Group revenue for the quarter surged to MYR4.23 billion from MYR1.96 billion a year earlier.

In a research report on Tuesday, Kenanga Research said it is positive on this latest corporate development by Capital A which will form part of the proposed regularisation plan to lift it out of the PN17 status.

“Essentially, the exercise is expected to result in greater clarity of investment between Capital A, being the aviation services and digital businesses provider, and AAX, a pure aviation business consolidating both long and short haul routes under the AirAsia brand name,” analyst Raymond Choo wrote in the research note.

This would result in the development of a more focused shareholder base, which is also expected to facilitate a business-centric valuation of the separate entities and potentially unlock value to shareholders, he added.

Capital A International’s SPAC-listing targeted in June-July

Commenting on the updates for Capital A’s plan to list its brand management unit on the NASDAQ stock exchange, Fernandes said the company will appoint advisors soon.

“In the next week, we’ll be appointing all the advisors and then working towards a business combination. I hope [it will be completed in] June- July. We can’t control as it depends on the American regulators etc. Our target is June-July,” he said.

Capital A announced in November last year that it has entered into a Letter of Intent (LOI) with Aetherium Acquisition Corp, a Special Purpose Acquisition Company (SPAC) listed on the NASDAQ, for a proposed business combination merger with Capital A International, to be incorporated.

The proposed business combination would result in Capital A International, a new investment and strategic development company that leverages the “AirAsia” brand and capitalizes on core capabilities in aviation, travel and hospitality and digital technologies, becoming a standalone publicly traded company in the US.

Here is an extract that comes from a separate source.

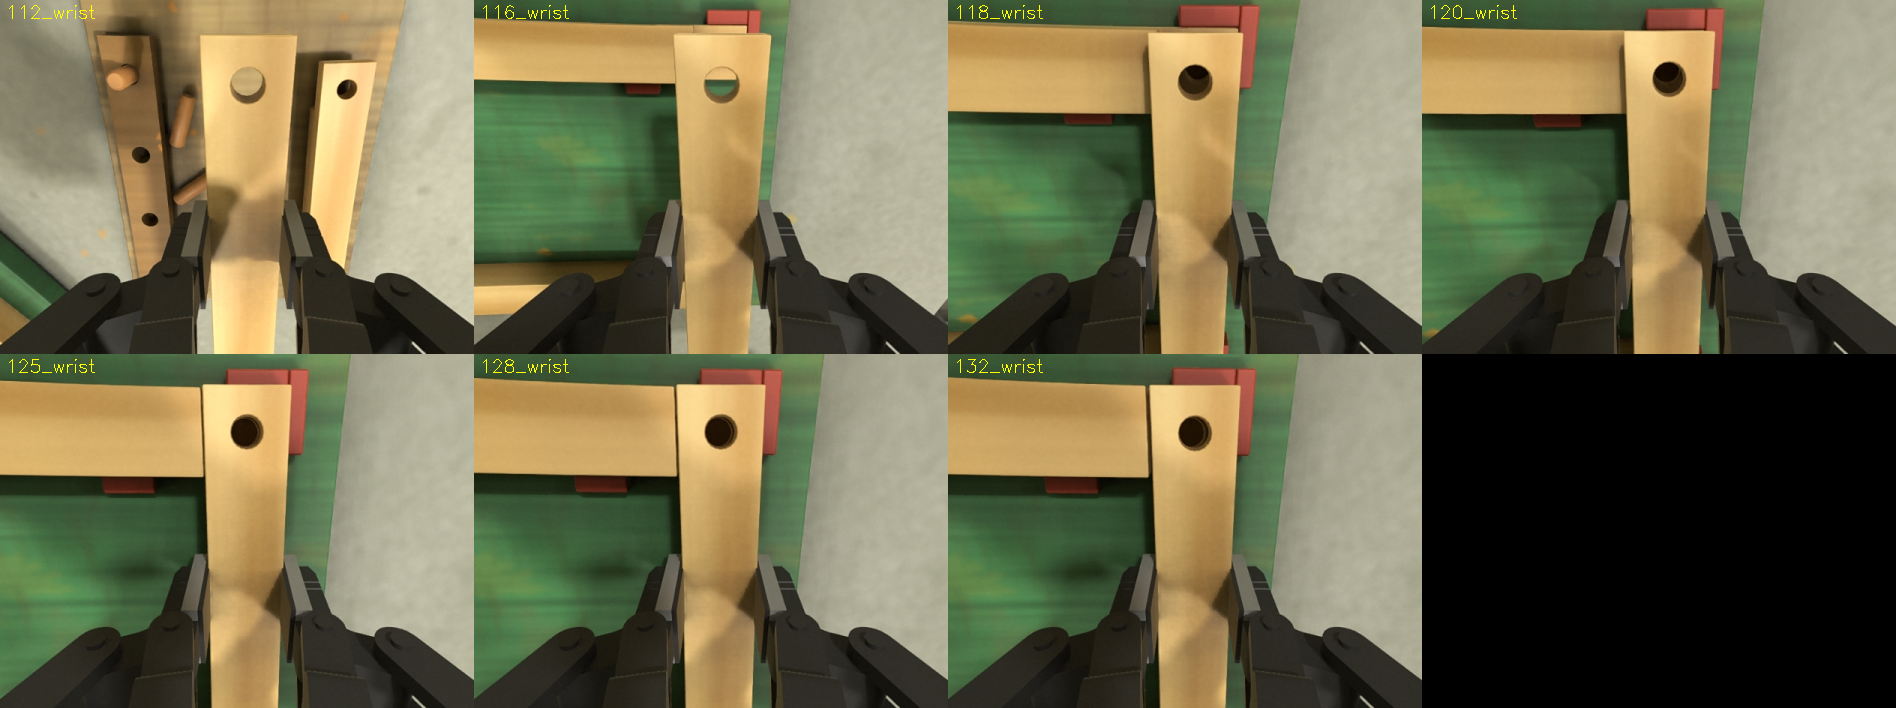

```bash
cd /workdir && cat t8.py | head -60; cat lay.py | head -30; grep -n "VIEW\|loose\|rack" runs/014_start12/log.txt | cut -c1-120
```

The proposed business combination will be at an indicative equity value of $1 billion based on an independent valuation of the AirAsia Brand.

AirAsia, which Fernandes acquired from Malaysia government in 2001 for less than $1 has turned into Asia’s largest low-cost carrier over the years.

AAX was launched in 2007 with ambitions to operate long-haul flights, including to Europe. AirAsia X, however, later suspended flights to London and Paris in 2012 due to rising costs. AAX shifted focus to markets like Australia, Japan and China.